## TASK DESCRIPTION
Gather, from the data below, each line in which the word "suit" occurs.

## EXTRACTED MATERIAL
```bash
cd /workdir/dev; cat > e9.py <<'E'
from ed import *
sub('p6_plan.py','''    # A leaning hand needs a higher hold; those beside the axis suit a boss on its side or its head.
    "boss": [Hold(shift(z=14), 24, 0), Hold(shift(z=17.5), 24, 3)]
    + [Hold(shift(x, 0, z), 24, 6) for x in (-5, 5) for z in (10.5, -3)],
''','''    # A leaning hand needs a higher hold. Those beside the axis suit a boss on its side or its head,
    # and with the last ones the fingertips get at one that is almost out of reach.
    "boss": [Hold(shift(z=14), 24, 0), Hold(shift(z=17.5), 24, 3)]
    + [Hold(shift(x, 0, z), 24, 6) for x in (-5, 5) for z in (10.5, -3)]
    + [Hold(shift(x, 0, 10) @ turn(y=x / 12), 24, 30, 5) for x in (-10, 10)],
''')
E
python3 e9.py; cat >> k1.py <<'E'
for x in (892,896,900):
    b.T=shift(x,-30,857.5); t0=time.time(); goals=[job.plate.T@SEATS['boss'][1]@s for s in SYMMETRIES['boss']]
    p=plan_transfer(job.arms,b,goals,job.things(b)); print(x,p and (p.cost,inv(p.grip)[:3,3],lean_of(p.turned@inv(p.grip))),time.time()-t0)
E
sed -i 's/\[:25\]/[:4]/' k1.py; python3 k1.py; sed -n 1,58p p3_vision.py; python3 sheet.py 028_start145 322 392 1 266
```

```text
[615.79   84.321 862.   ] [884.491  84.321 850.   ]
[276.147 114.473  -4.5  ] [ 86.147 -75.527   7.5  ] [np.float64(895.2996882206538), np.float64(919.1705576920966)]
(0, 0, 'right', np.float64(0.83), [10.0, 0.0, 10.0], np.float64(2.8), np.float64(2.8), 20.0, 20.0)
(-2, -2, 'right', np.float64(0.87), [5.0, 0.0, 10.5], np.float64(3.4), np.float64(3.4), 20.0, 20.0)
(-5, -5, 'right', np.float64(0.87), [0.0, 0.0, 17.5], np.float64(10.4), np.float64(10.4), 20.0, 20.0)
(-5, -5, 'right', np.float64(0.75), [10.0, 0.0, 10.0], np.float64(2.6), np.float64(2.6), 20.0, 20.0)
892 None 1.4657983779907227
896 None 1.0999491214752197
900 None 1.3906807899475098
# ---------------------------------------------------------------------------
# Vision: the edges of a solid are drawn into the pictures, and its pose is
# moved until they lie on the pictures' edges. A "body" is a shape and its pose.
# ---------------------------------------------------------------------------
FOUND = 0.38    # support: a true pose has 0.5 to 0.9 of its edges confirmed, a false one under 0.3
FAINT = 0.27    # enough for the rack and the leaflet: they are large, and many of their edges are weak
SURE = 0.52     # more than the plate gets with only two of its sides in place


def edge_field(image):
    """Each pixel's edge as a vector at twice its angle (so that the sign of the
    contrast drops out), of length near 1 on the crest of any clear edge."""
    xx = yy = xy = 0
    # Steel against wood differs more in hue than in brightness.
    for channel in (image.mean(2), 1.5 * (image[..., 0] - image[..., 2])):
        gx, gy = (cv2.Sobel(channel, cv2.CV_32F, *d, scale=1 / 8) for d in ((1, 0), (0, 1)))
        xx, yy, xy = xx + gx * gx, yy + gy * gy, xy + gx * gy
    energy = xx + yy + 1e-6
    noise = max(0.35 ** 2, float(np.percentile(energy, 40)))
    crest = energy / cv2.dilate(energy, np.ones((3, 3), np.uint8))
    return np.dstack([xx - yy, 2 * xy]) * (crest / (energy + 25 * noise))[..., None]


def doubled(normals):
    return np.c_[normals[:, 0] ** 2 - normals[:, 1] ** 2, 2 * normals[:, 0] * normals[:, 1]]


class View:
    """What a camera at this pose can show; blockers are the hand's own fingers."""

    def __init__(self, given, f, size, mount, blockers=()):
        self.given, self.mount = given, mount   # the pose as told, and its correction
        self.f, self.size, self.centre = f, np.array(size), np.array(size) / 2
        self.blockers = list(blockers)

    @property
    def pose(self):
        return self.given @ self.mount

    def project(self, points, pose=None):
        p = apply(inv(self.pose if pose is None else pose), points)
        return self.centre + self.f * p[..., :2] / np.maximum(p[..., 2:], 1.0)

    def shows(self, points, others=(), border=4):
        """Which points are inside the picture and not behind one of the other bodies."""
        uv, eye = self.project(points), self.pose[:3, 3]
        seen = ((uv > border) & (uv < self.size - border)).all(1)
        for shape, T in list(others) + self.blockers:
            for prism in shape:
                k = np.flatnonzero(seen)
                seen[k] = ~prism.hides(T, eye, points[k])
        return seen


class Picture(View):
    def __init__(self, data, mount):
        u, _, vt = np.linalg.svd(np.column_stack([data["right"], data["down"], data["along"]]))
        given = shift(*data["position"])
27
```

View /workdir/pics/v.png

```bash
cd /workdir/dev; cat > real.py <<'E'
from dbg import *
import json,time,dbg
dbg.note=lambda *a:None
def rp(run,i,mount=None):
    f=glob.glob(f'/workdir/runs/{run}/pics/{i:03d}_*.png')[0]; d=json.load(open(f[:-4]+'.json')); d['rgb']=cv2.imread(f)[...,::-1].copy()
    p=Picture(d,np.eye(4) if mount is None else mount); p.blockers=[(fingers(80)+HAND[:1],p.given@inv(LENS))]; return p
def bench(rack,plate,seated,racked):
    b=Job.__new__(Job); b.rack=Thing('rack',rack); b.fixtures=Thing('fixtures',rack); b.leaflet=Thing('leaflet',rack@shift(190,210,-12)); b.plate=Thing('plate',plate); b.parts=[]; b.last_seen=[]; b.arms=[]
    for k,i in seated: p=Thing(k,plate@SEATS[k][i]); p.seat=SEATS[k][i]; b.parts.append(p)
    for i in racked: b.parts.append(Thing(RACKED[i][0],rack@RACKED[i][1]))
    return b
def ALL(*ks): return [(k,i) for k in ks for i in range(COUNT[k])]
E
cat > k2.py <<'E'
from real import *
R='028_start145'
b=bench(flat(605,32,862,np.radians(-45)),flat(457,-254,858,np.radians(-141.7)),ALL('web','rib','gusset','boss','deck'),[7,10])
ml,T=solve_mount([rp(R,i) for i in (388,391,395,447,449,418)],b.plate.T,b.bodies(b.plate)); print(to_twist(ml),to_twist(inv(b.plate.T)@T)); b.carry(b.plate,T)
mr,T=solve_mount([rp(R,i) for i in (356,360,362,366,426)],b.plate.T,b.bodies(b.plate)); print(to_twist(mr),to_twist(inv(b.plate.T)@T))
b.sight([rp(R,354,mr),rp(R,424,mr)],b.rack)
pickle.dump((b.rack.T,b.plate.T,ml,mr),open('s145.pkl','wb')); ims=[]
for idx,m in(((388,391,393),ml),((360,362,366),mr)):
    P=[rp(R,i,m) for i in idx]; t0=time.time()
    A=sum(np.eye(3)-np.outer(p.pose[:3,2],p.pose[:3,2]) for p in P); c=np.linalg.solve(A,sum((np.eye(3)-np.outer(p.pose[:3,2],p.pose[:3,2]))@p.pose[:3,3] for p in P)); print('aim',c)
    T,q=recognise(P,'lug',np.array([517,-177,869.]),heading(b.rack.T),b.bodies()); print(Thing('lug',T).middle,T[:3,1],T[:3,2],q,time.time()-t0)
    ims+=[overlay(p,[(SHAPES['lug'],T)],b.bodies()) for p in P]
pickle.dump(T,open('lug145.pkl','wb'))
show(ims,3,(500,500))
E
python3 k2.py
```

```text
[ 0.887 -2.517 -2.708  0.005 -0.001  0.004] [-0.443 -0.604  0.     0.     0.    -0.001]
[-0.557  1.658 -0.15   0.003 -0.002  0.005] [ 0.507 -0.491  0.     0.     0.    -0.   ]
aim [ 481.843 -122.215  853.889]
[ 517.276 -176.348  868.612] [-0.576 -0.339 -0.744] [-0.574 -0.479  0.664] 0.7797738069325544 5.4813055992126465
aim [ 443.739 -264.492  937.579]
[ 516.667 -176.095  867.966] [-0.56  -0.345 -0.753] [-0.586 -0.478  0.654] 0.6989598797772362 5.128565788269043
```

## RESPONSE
sub('p6_plan.py','''    # A leaning hand needs a higher hold; those beside the axis suit a boss on its side or its head.
''','''    # A leaning hand needs a higher hold. Those beside the axis suit a boss on its side or its head,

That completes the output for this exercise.